I was far away from the TV I thought it was a flashback with a de-aged Indy and Marion.

Now I’m disappointed that it’s not.

But holy crap they made fleabag look and sound just like Marion.
 
Is using CGI to produce something like the Raiders truck chase cheaper than using a real truck and stunt people? I always assumed the physical filming would be much cheaper (not including wrongful death lawsuits obviously), but maybe not.
I don't know the number difference, but the cost for practical is more then just paying for stunt guys to do it. There's insurance, crew costs, food, you have to have the appropriate weather, permits if it's not on a studio set. I'm sure there is more but I'm not in the "biz" to know it all.

I want to repeat, I'm not championing for CGI, I PREFER practical effects, I just can see why CGI is what the industry is moving to.
Crew and associated personnel (medical, safety etc.) are expensive, props and picture cars are expensive, insurance is crazy, specialized rigging, studio builds, all multiplied by time, overtime, location rentals etc. Food isn't that expensive but it's in there.

Don’t forget John Knoll’s underling with some sort of ping pong ball on a stick, intimacy supervisors lol, inflation, covid whether that is cheaper than 100 computer graphics artists somewhere on an island in the Atlantic is another question.

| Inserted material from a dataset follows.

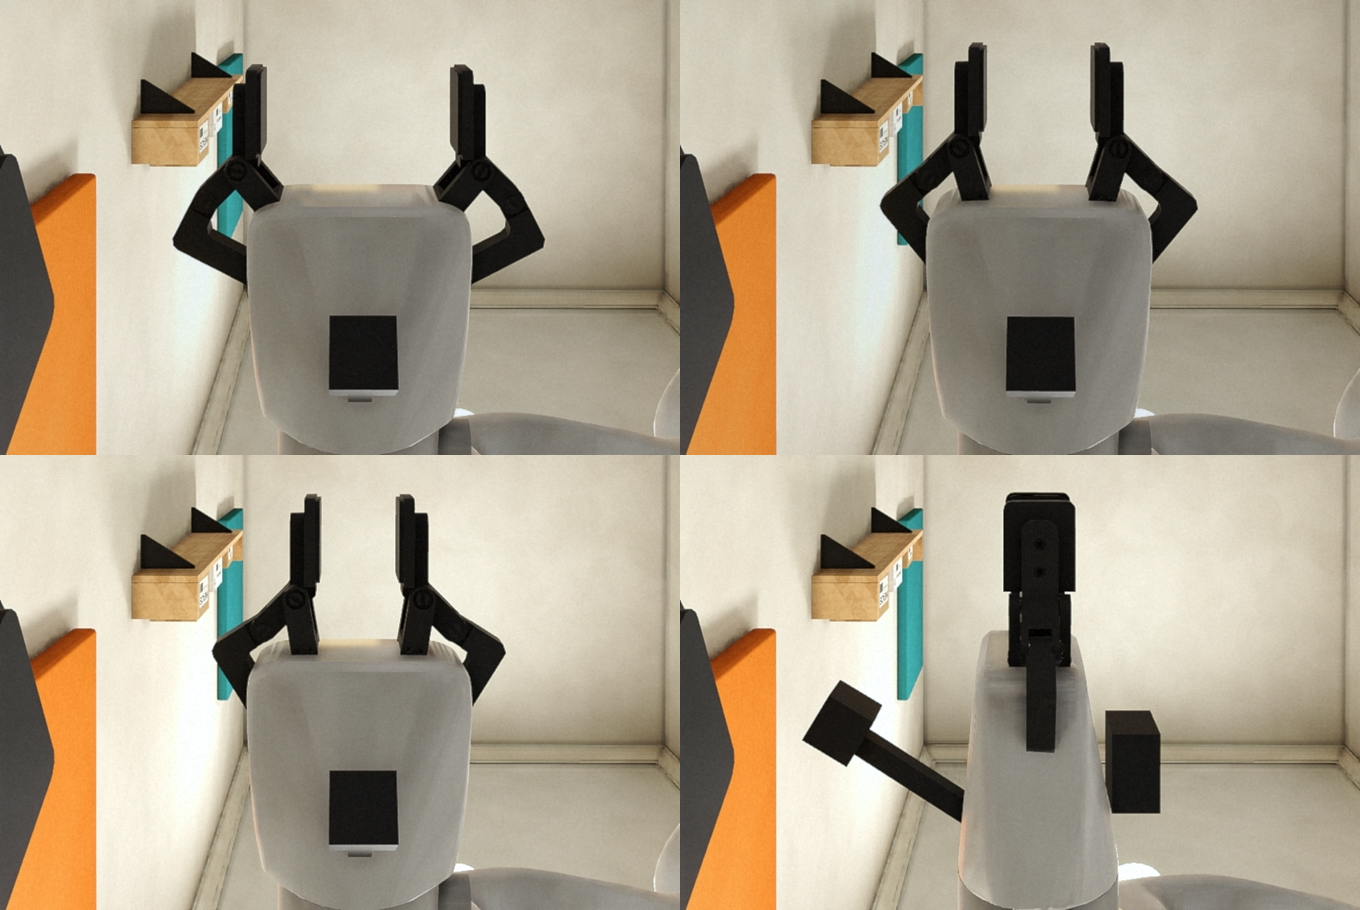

I thought it was Marion also. Although to my understanding Karen
Allen is not in the movie. I thought it might be an uncredited ( or yet to be credited) surprise .
Will they just ignore KotCS like we all do or acknowledge it?

I was far away from the TV I thought it was a flashback with a de-aged Indy and Marion.

Now I’m disappointed that it’s not.

But holy crap they made fleabag look and sound just like Marion.
Fleabag is his goddaughter is that right?